For many years, spending money like a club in the Champions League, but not in the Champions League, these days finally began to catch up with Manchester United. Although Manchester United is not the only club to pay transfer fees in installments, the bills of more than £300 million are finally starting to make an impact.
In an interview with The Overlap in March, Ratcliff revealed that even if the club does not make any new signings this summer, they will "write a £89 million check" for players they have signed, citing Anthony, Sancho, Heilund, Casemiro and Onana as examples. In theory, the £89 million check will almost immediately run out of Manchester United's current cash reserves. Manchester United's third-quarter earnings report will be released on Friday, covering the three months to the end of March, and will provide a clearer picture of their cash position entering the summer. There are already some signs that resources need to be managed with caution. During Cunha's negotiations, Wolves were willing to accept installments, but rejected Manchester United's proposal to pay five times, insisting on paying £20.8 million in equal amounts within two years, in line with the players' terms of termination. Negotiations with Brentford on Mbeumo will also be instructive in this regard.

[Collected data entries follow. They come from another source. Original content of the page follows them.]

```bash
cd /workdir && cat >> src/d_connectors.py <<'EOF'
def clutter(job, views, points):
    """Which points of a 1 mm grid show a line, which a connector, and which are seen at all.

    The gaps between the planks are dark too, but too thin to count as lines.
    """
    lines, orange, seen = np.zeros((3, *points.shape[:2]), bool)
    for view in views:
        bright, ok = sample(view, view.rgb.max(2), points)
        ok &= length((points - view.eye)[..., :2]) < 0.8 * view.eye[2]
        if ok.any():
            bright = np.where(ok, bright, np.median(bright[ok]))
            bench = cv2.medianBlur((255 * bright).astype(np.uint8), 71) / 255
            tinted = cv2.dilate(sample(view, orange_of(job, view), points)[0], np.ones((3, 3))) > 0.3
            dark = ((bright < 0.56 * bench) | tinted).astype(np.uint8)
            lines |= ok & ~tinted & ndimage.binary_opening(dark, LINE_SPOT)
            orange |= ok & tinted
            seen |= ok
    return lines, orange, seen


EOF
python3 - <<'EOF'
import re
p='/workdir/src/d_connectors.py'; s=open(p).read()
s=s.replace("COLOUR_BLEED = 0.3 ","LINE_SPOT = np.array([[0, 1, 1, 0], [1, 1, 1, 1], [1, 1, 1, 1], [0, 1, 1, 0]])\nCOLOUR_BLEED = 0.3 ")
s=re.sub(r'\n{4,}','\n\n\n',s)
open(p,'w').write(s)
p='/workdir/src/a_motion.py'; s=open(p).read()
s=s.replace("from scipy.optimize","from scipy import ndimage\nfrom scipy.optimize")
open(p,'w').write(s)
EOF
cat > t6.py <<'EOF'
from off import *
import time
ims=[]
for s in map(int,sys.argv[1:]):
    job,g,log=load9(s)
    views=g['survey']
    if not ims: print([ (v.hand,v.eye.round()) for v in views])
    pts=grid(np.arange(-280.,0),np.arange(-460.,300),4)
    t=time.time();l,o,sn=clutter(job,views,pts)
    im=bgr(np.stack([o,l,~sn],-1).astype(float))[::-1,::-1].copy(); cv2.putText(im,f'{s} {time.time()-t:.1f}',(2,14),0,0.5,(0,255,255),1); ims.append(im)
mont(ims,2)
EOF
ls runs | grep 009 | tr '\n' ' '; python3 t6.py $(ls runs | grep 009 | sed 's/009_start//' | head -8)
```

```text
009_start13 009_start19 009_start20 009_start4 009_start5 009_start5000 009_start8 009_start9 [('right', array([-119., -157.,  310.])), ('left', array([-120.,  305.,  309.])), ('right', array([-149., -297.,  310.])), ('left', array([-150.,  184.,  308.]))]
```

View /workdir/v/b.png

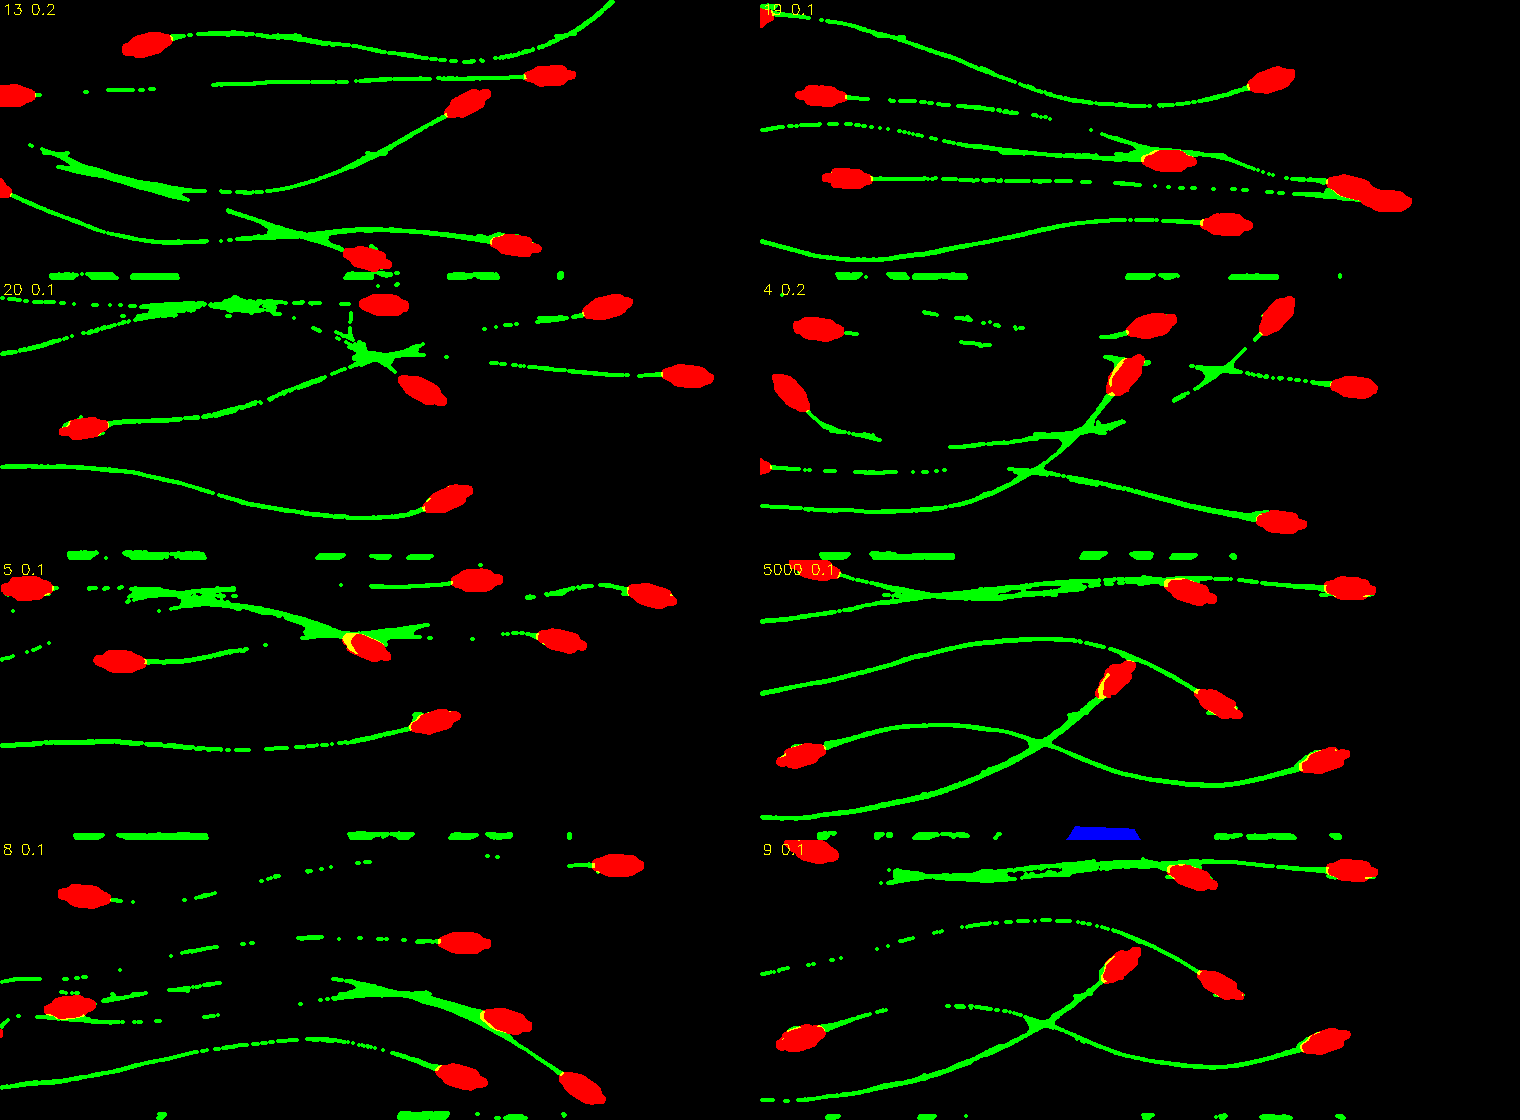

In the past, when cash was tight, Manchester United usually used their revolving credit facility where they could borrow up to £300 million. By the end of last year, Manchester United had owed the facility £210 million, meaning there is still £90 million in borrowing space. Friday’s third-quarter earnings may reveal whether they took advantage of the opportunity before a major summer.
However, as Ratcliff might say, there is no free lunch in the world. Any withdrawal of credit facilities will increase United's total debt, last counted at £731 million and will eventually require repayment or refinancing. This is also why the funds generated through player sales will still play a major role in United's summer and why Riyadh Crescent's huge offer to captain Bruno Fernandez may be considered.
But when it comes to spending rules for the Premier League and UEFA, those who know Manchester United's financial situation feel at ease with their PSR status in the summer. Judging from the accounts of Red Football, it is easier to understand why - even if many opponent fans may still be skeptical.